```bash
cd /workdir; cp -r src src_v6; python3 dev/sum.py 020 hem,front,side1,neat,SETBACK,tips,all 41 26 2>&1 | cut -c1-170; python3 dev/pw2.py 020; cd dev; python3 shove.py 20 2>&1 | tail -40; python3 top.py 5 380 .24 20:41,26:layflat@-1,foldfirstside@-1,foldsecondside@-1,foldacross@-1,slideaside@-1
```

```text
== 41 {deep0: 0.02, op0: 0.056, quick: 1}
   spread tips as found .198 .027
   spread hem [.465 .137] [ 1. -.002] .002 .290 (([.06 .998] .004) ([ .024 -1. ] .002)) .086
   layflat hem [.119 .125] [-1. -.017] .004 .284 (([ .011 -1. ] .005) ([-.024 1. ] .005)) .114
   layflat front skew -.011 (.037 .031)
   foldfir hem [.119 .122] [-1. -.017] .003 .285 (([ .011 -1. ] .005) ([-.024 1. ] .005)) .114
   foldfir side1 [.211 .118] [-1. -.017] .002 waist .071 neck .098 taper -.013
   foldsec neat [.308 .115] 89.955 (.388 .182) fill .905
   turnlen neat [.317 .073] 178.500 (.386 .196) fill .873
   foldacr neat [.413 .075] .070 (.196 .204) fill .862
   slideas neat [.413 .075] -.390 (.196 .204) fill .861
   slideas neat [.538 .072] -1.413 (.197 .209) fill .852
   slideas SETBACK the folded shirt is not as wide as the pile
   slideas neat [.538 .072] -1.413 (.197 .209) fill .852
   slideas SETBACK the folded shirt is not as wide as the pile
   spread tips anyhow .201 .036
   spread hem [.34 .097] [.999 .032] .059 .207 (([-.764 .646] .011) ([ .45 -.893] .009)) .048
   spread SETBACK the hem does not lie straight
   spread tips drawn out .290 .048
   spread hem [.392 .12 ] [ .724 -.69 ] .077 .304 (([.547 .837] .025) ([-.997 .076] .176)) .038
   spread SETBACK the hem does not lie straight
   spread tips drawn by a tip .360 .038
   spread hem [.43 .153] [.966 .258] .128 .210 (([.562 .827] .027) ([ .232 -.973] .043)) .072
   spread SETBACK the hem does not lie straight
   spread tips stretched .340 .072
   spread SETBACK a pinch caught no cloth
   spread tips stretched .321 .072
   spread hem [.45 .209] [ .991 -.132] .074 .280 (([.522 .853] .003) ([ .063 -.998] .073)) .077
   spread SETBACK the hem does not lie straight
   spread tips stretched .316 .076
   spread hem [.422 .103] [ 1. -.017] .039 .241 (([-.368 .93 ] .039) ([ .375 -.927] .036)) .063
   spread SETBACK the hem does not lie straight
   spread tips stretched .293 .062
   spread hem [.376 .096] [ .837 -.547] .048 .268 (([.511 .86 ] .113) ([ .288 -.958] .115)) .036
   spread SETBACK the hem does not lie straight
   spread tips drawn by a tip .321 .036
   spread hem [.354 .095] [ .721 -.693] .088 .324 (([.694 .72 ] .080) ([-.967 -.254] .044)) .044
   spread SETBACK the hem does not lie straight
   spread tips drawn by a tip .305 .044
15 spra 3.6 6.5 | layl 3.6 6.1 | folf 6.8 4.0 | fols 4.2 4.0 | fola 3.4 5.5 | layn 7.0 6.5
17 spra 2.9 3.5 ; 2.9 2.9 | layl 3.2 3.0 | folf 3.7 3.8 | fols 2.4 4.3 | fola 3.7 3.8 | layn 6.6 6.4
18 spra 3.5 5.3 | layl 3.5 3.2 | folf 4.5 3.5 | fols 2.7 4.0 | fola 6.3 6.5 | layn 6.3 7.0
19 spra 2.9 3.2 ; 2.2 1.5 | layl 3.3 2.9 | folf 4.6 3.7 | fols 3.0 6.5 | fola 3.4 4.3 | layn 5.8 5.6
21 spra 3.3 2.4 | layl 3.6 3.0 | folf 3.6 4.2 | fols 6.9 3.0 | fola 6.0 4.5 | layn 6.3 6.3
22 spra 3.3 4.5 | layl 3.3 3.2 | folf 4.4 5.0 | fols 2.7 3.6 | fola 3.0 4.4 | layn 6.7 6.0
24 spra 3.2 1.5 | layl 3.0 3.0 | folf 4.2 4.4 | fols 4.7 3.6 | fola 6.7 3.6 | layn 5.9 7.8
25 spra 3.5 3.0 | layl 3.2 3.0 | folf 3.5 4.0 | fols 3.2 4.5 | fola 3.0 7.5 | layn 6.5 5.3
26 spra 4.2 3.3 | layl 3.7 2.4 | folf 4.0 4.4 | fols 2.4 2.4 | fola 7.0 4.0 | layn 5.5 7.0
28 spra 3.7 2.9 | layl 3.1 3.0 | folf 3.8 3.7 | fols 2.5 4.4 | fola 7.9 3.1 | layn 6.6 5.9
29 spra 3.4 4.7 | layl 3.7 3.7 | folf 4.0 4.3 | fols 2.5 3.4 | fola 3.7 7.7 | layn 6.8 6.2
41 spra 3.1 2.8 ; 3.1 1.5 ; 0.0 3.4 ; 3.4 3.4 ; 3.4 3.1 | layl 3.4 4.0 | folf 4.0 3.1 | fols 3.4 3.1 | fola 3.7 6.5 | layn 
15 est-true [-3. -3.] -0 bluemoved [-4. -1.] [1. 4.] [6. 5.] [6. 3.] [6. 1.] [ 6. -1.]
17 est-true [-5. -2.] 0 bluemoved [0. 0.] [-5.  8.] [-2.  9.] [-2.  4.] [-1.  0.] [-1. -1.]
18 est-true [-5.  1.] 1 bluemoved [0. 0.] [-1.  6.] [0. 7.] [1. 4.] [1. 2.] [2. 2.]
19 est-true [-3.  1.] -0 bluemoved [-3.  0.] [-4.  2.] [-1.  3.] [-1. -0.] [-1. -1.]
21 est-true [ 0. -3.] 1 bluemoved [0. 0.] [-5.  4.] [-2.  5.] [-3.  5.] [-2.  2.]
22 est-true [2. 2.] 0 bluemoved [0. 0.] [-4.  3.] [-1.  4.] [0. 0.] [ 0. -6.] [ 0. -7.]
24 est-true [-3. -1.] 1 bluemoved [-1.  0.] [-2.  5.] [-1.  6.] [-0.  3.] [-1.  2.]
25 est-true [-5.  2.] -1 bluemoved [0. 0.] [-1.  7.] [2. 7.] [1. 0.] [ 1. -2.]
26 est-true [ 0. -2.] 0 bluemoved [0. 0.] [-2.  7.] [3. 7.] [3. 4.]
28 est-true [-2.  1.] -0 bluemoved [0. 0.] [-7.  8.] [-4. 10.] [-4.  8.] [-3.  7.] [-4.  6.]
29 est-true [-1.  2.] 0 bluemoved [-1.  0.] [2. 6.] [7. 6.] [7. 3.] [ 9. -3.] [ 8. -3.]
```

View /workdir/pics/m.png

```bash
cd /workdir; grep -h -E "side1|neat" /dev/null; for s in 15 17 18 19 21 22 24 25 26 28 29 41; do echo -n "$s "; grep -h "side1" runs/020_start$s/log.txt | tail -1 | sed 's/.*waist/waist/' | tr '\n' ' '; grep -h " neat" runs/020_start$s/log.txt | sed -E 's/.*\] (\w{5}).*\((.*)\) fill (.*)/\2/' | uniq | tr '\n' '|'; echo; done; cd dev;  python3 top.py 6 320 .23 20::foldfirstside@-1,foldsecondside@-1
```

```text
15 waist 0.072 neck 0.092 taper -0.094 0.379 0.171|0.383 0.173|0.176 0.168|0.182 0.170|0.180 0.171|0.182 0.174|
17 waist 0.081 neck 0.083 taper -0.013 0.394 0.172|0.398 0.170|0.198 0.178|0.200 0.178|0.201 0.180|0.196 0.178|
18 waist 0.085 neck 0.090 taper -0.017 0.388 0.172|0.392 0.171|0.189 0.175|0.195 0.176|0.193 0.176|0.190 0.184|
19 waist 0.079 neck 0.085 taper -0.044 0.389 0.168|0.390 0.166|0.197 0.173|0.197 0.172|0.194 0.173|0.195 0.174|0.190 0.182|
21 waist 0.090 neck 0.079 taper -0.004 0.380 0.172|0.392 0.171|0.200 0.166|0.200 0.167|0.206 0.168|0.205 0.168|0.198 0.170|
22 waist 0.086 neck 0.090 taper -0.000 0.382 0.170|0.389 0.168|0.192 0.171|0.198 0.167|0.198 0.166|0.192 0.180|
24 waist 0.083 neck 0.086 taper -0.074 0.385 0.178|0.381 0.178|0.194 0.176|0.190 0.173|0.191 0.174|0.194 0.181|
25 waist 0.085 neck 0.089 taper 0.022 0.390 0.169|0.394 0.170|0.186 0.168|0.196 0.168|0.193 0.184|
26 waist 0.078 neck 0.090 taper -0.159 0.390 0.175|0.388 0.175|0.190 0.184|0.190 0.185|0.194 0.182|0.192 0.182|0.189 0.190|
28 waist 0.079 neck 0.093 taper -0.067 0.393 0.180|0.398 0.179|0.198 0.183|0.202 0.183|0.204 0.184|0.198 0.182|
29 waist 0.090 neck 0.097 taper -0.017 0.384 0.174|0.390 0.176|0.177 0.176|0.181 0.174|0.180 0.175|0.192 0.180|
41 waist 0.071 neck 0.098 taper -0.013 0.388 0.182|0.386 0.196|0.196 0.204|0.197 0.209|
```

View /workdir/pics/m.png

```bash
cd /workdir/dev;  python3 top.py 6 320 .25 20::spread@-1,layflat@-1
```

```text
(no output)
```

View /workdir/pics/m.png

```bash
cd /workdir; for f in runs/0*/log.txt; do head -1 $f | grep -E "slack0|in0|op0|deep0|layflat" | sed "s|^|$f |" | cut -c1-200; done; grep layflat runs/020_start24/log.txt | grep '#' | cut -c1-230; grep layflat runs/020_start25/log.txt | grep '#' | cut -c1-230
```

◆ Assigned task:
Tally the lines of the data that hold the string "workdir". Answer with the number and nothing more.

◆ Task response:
7